Is a repudiatory breach incapable of being remedied? Appeal judges say ‘no’
Very serious breaches typically bring the contract to an end with the aggrieved party having the right to compensation. However, such repudiatory breaches can potentially be remediable, following an interesting decision from the Court of Appeal.
It means businesses should be cautious about assuming a certain outcome following a repudiatory breach by one party - the consequences may not be as clear as you think.
A repudiatory breach is where the actions of the defaulting party are so serious as to allow the innocent party to affirm or to terminate the contract, and to claim damages for the breach. Fundamentally, the party in breach cannot - at common law - cure or remedy a repudiatory breach of contract themselves.

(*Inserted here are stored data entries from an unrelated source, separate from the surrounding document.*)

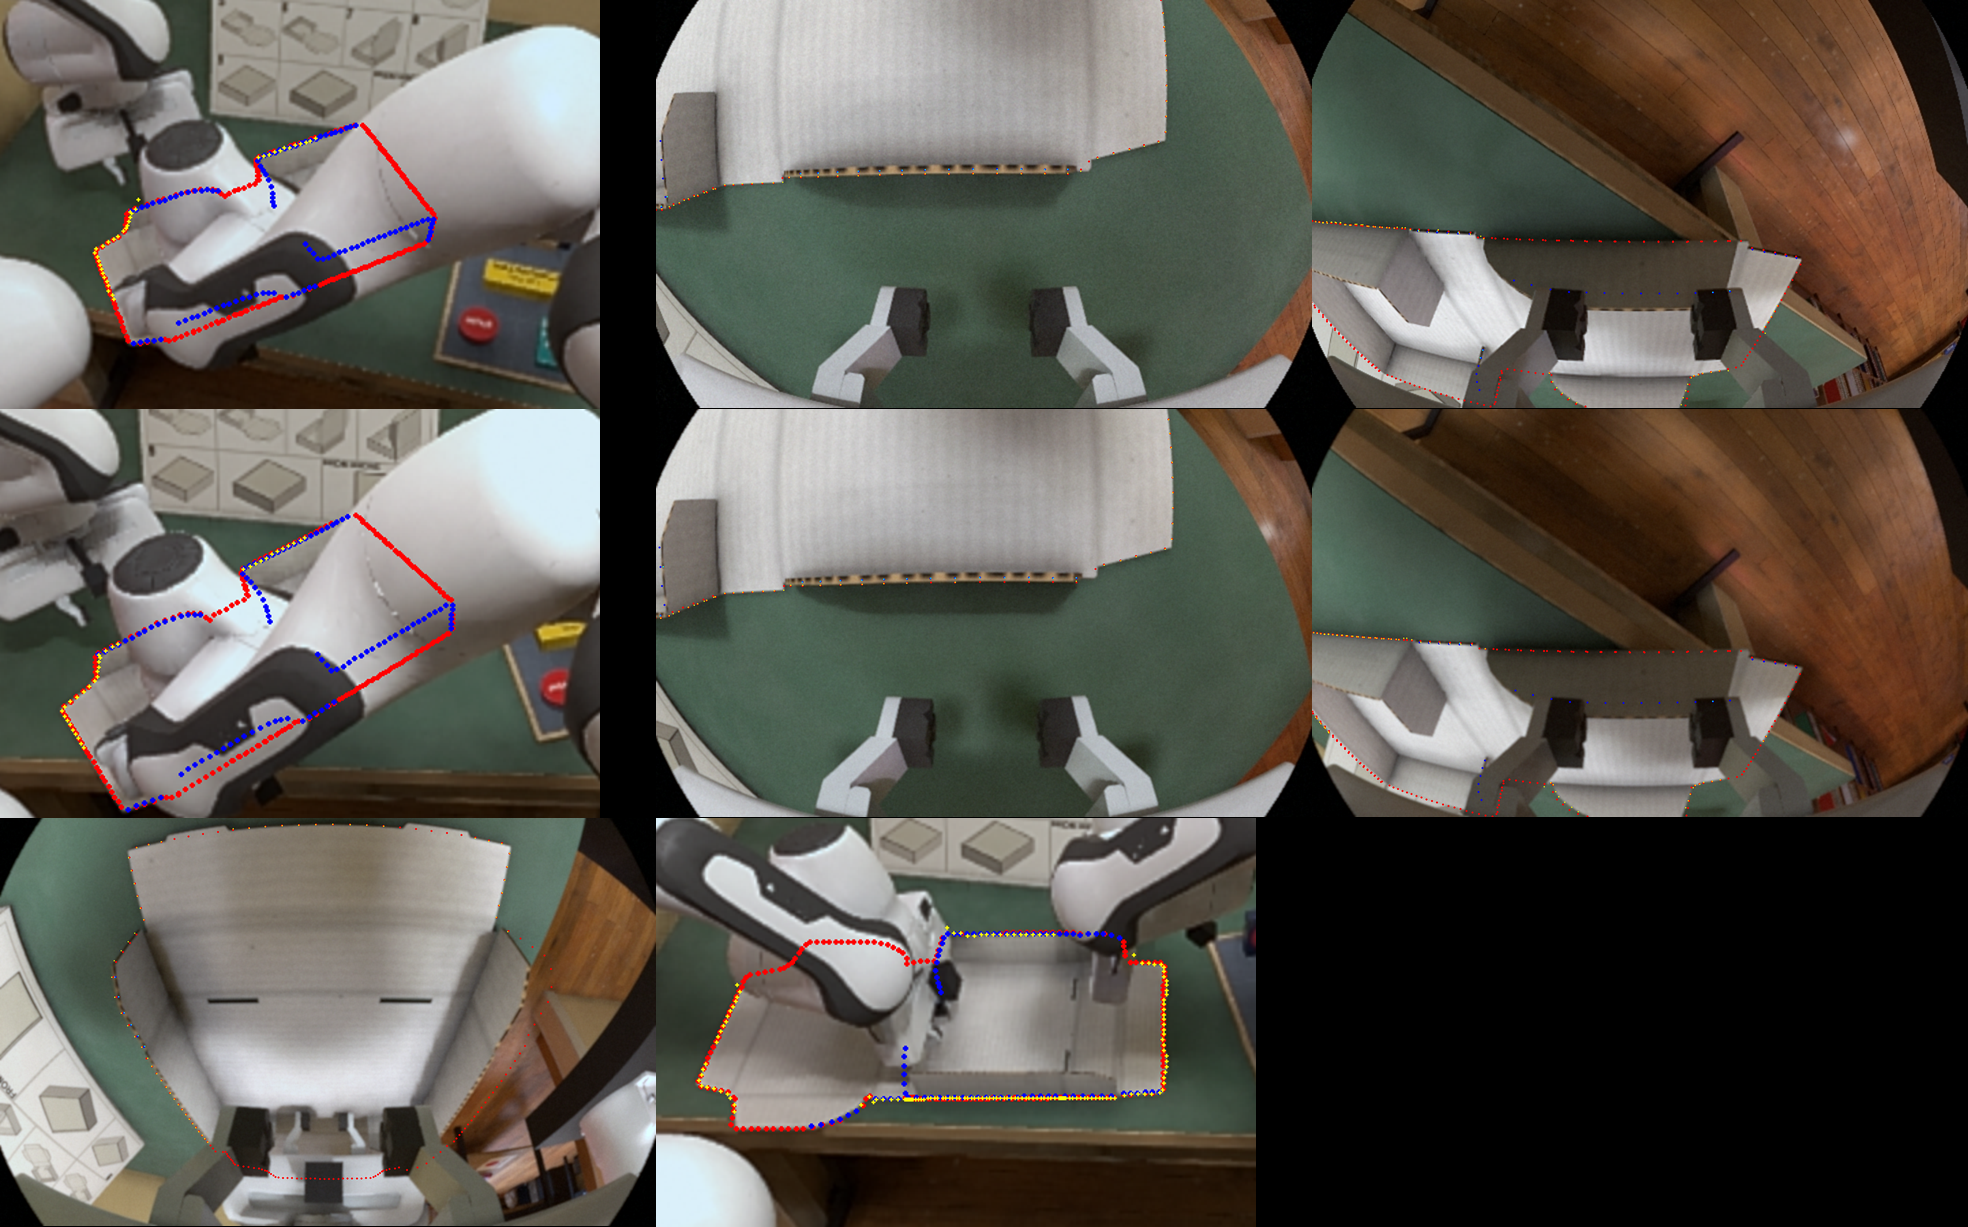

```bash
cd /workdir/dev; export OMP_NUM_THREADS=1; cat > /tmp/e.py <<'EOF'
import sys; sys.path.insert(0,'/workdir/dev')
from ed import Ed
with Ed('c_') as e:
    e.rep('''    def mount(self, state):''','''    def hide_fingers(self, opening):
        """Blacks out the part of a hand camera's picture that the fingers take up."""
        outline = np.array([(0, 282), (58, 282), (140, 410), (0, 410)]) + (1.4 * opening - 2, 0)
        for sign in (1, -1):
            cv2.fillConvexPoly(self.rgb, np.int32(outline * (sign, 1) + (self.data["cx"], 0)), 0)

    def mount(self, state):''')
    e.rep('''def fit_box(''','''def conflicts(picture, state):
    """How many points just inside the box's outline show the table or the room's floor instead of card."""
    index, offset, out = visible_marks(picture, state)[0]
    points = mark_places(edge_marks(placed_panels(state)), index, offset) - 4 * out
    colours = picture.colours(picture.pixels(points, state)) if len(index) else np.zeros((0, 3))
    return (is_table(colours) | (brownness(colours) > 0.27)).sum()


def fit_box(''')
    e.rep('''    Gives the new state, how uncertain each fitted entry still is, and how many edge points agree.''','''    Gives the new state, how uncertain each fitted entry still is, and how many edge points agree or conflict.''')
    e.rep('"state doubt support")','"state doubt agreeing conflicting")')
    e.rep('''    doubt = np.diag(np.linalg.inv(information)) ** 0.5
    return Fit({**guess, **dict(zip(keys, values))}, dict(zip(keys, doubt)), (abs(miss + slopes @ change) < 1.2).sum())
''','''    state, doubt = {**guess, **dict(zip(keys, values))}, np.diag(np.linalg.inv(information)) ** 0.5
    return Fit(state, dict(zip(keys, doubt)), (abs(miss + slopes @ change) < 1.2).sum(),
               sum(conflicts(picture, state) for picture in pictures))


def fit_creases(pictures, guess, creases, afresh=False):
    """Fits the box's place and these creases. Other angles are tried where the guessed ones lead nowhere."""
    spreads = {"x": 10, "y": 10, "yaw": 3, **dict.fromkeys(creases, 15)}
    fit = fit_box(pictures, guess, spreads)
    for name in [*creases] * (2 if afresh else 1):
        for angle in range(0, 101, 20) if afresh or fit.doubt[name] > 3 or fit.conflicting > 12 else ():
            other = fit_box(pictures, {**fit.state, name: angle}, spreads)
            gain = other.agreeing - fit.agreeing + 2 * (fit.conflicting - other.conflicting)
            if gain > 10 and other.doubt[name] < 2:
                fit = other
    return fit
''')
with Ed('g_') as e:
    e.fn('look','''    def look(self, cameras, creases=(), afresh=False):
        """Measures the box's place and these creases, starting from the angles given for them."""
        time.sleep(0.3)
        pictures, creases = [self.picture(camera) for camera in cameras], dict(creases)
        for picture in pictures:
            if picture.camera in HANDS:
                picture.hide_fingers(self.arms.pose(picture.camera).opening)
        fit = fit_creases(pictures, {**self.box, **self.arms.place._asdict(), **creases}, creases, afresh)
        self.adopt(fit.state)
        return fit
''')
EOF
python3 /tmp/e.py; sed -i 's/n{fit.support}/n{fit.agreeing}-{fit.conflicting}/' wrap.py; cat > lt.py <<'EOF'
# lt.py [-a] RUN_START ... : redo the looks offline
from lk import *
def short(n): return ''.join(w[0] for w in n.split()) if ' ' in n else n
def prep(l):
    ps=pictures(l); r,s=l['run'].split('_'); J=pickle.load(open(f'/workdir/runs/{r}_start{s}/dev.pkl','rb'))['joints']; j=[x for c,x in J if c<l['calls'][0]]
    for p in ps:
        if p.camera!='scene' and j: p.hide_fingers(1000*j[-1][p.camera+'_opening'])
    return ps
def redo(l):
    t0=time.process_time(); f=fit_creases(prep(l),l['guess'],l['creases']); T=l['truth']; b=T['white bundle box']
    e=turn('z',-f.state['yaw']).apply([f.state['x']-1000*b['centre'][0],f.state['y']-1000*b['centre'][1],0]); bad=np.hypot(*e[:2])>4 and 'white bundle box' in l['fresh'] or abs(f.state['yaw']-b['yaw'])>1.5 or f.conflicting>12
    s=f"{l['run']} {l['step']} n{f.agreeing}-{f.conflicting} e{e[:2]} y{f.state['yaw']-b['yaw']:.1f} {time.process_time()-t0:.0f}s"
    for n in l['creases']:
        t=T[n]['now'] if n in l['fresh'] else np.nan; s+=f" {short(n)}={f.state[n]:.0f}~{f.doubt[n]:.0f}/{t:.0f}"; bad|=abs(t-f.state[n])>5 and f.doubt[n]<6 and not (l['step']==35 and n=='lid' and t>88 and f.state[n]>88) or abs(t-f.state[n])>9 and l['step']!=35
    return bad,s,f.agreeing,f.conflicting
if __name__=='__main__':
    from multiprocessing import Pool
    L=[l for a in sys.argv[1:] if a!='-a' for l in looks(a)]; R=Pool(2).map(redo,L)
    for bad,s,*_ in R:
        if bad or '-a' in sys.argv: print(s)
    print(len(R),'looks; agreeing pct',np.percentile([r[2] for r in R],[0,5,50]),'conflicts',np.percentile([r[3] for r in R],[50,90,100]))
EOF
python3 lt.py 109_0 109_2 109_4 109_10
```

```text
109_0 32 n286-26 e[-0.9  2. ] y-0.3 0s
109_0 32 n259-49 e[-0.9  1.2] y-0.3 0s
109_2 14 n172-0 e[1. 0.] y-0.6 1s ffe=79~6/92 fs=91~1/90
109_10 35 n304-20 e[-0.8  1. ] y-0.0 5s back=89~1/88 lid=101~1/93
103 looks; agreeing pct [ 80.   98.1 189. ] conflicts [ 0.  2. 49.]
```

In other words, the ball is entirely in the court of the innocent party.
What happened in this case?
In Kulkarni v Gwent Holdings Ltd and Another [2025] EWCA Civ 1206 , the contract at the centre of a very high value dispute was a shareholders’ agreement. It was alleged that one shareholder (Gwent) had materially breached the SHA in several ways. Gwent had accepted it had been in repudiatory breach.
However, had its breaches triggered a compulsory share transfer mechanism under the SHA which stated:
“..the Shareholder committing a material or persistent breach of this agreement which, if capable of remedy, has not been so remedied within 10 Business Days of notice to remedy the breach being served by the Board (acting with Shareholder Consent)”.
No notice had in fact been served on Gwent by the innocent party (B). B argued that a repudiatory breach of the SHA was necessarily incapable of remedy for the purposes of clause 7.1(d). Therefore, there was no need for A to have served a notice to remedy on Gwent.
The Court of Appeal rejected that proposition, finding that the judge was correct in concluding that "[t]he fact that certain of the breaches of the SHA were repudiatory in nature … did not, in itself, render them irremediable for the purposes of clause 7.1(d)".
The parties could have stated in the clause that a repudiatory breach was to be considered irremediable, but they did not do so – in fact, the word ‘repudiatory’ was not used at all.
Furthermore, the principle that a repudiatory breach of contract cannot be 'cured' by the party in breach is a different issue to whether such breach is ‘capable of remedy’.
Correct approach
The court made clear that when deciding whether a breach is capable of remedy within the meaning of a contractual provision (or a comparable statutory one), a practical – common sense – approach rather than a ‘technical’ approach should normally be adopted.
Applying that approach in this case, it was found that the breaches in question could be reversed by returning the shares, thus removing the ‘mischief’ caused by the breaches.
What does this mean?
Businesses need to know that a repudiatory breach is not necessarily incapable of remedy, even though a party in breach cannot remedy its own breach. There could be circumstances where an aggrieved party is unable to end the contractual relationship, notwithstanding a repudiatory breach.
The decision is, at its core, a reminder of the fundamental tenets of contractual interpretation. The court applied a common sense approach to the breach and its consequences, looking at the circumstances and the intentions of the parties before reaching a practical solution.